The calendar tells us that today is November 1. Normally, those of us living in the Midwest would feel a certain grim foreboding at the turn of the calendar’s page, because November is the gray slayer of the last remnants of summer and the bringer of cold, bitter weather.
This year, however, the arrival of November is blessedly welcome — because it means this wretched presidential election is almost over, and we have only one week of it left to endure.
With one week to go, we should pause to consider, again, just how awful this election has been — but of course no one wants to think about that, because it’s just too depressing. We’ve ended up with a crass, blustering, know-nothing political dilettante running against an uninspired insider who seems baffled that the campaign isn’t a coronation. We’ve seen recordings of unforgivably crude behavior and a failure to provide basic information, like personal tax returns, on one hand, and allegations of corruption, insider politicking, and a lack of true personal accountability on the other. It’s been a campaign rocked by planned leaks, video of a candidate apparently fainting and being dragged into a van, charges of sexual maulings and misconduct, and investigations of pay-for-play and tawdry business practices. Oh yeah — and we saw a debate where the ultimate nominee Donald Trump talked about the size of his hands.
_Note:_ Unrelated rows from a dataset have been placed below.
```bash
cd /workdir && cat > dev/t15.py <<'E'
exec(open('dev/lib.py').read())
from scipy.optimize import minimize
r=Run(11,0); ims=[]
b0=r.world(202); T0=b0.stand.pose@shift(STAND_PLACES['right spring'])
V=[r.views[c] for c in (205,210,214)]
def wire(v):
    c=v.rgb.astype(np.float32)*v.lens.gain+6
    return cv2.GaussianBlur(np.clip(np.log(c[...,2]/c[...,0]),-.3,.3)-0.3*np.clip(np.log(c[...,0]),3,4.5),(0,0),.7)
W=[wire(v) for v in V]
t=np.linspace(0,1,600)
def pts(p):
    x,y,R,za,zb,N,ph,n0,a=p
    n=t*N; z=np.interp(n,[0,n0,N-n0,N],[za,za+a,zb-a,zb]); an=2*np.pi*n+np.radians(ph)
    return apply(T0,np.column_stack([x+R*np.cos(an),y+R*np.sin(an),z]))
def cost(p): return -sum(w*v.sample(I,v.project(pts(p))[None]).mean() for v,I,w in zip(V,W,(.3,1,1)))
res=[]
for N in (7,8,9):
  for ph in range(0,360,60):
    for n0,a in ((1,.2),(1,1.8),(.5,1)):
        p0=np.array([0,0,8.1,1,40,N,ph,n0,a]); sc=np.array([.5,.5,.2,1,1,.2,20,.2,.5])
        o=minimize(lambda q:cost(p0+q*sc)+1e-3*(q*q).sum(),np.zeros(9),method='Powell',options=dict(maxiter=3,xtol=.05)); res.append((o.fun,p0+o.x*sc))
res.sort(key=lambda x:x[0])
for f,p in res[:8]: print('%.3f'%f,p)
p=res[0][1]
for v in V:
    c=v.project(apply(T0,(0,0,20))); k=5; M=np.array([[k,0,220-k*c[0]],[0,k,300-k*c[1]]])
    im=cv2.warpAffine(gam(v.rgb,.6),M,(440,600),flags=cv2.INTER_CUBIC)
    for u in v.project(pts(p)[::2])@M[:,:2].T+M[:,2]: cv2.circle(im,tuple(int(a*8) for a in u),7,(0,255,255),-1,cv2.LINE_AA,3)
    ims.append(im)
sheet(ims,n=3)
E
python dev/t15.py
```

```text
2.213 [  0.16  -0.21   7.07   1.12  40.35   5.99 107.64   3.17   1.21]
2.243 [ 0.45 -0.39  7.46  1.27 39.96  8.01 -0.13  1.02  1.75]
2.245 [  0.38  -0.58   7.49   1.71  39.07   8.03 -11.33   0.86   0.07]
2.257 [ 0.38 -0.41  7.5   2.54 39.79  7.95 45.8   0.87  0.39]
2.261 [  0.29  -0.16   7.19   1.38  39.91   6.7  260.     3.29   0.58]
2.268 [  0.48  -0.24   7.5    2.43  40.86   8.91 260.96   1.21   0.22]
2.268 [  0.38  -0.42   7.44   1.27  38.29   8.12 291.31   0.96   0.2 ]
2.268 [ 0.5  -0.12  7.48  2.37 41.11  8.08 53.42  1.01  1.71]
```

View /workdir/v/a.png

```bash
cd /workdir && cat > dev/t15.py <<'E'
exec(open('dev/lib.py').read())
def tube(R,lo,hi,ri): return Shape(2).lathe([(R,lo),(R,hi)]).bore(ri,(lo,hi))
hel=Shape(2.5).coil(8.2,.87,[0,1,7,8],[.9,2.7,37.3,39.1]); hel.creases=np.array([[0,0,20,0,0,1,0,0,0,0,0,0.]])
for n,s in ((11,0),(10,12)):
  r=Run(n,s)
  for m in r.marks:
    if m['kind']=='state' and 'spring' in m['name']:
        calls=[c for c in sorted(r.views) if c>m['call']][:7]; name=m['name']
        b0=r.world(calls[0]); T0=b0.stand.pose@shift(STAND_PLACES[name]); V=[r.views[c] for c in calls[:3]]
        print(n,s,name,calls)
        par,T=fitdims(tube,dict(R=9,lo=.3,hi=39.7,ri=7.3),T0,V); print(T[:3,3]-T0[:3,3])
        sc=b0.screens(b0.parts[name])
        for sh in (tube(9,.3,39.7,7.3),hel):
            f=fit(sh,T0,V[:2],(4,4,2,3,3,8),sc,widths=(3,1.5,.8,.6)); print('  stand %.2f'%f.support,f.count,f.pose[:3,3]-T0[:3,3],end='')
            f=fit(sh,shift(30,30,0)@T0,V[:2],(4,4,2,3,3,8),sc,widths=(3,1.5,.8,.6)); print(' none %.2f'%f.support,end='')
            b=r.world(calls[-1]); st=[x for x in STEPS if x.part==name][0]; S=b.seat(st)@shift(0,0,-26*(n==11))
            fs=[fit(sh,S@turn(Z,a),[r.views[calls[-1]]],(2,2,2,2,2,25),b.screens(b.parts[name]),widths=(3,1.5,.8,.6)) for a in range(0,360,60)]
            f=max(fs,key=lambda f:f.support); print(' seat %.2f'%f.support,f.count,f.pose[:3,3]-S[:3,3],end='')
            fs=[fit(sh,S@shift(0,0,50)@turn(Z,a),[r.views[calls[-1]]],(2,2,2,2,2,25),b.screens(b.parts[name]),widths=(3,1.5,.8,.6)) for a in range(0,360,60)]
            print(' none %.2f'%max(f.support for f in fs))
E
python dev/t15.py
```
I know that presidential campaigns have always been down and dirty, but this campaign, and the political climate generally, seems especially destructive. Important national institutions that were once viewed as separate and apart from politics have been brought deeply into the toxic mix. The Supreme Court has become a forum to resolve political disputes and has been left short-handed for months because Congress won’t consider a nominee. Former military officers are making commercials for one candidate or another, giving the sense that the campaigns are trading on the apolitical traditions of the military to try to lend much-needed credibility to their attacks on their opponents. Now the FBI is being harshly criticized as a politicized entity because of its announcements about its investigation of the mystifying email practices of Hillary Clinton and her staff while she served as Secretary of State. And, as the campaign nears its conclusion, we are reminded, again, that a vulgar embarrassment like Anthony Weiner once served in Congress and was viewed by some as an up-and-coming star.
So November, I am glad you are here. We’ve got just one more week to go — let’s hope we survive it. And, when the election is finally ended and one of these candidates ends up as our next President, let’s hope the country can survive it, too.